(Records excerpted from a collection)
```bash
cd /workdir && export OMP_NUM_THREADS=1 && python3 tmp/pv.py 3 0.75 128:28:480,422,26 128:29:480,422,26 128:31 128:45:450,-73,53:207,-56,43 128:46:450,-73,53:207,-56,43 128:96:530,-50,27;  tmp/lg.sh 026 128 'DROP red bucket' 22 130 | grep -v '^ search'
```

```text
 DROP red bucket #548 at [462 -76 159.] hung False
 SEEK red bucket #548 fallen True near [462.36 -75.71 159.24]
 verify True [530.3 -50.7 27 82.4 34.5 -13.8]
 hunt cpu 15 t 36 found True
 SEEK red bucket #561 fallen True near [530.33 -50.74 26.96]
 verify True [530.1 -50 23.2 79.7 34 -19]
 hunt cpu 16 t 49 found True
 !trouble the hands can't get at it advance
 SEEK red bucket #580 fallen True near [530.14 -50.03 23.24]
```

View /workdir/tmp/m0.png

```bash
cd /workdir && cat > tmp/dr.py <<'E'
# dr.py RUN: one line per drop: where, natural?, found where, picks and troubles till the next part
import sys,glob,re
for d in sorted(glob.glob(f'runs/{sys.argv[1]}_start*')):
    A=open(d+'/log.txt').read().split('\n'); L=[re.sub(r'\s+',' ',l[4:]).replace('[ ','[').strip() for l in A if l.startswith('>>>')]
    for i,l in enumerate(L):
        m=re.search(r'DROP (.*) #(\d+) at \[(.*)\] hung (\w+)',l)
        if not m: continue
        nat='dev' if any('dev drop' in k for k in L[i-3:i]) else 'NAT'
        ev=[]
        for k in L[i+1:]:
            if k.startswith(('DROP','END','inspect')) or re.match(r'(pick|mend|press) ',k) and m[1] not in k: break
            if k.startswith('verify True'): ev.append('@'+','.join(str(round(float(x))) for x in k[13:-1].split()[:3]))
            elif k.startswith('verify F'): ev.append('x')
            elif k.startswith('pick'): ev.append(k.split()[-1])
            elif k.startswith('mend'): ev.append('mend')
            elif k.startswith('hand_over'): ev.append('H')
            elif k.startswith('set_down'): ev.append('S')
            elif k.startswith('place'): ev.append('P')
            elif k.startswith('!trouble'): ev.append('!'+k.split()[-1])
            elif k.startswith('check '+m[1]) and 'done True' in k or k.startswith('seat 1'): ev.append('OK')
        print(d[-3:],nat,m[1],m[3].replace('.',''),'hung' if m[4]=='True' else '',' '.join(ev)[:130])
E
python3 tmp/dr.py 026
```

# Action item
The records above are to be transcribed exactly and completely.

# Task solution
```bash
cd /workdir && export OMP_NUM_THREADS=1 && python3 tmp/pv.py 3 0.75 128:28:480,422,26 128:29:480,422,26 128:31 128:45:450,-73,53:207,-56,43 128:46:450,-73,53:207,-56,43 128:96:530,-50,27;  tmp/lg.sh 026 128 'DROP red bucket' 22 130 | grep -v '^ search'
```

```text
 DROP red bucket #548 at [462 -76 159.] hung False
 SEEK red bucket #548 fallen True near [462.36 -75.71 159.24]
 verify True [530.3 -50.7 27 82.4 34.5 -13.8]
 hunt cpu 15 t 36 found True
 SEEK red bucket #561 fallen True near [530.33 -50.74 26.96]
 verify True [530.1 -50 23.2 79.7 34 -19]
 hunt cpu 16 t 49 found True
 !trouble the hands can't get at it advance
 SEEK red bucket #580 fallen True near [530.14 -50.03 23.24]
```

View /workdir/tmp/m0.png

```bash
cd /workdir && cat > tmp/dr.py <<'E'
# dr.py RUN: one line per drop: where, natural?, found where, picks and troubles till the next part
import sys,glob,re
for d in sorted(glob.glob(f'runs/{sys.argv[1]}_start*')):
    A=open(d+'/log.txt').read().split('\n'); L=[re.sub(r'\s+',' ',l[4:]).replace('[ ','[').strip() for l in A if l.startswith('>>>')]
    for i,l in enumerate(L):
        m=re.search(r'DROP (.*) #(\d+) at \[(.*)\] hung (\w+)',l)
        if not m: continue
        nat='dev' if any('dev drop' in k for k in L[i-3:i]) else 'NAT'
        ev=[]
        for k in L[i+1:]:
            if k.startswith(('DROP','END','inspect')) or re.match(r'(pick|mend|press) ',k) and m[1] not in k: break
            if k.startswith('verify True'): ev.append('@'+','.join(str(round(float(x))) for x in k[13:-1].split()[:3]))
            elif k.startswith('verify F'): ev.append('x')
            elif k.startswith('pick'): ev.append(k.split()[-1])
            elif k.startswith('mend'): ev.append('mend')
            elif k.startswith('hand_over'): ev.append('H')
            elif k.startswith('set_down'): ev.append('S')
            elif k.startswith('place'): ev.append('P')
            elif k.startswith('!trouble'): ev.append('!'+k.split()[-1])
            elif k.startswith('check '+m[1]) and 'done True' in k or k.startswith('seat 1'): ev.append('OK')
        print(d[-3:],nat,m[1],m[3].replace('.',''),'hung' if m[4]=='True' else '',' '.join(ev)[:130])
E
python3 tmp/dr.py 026
```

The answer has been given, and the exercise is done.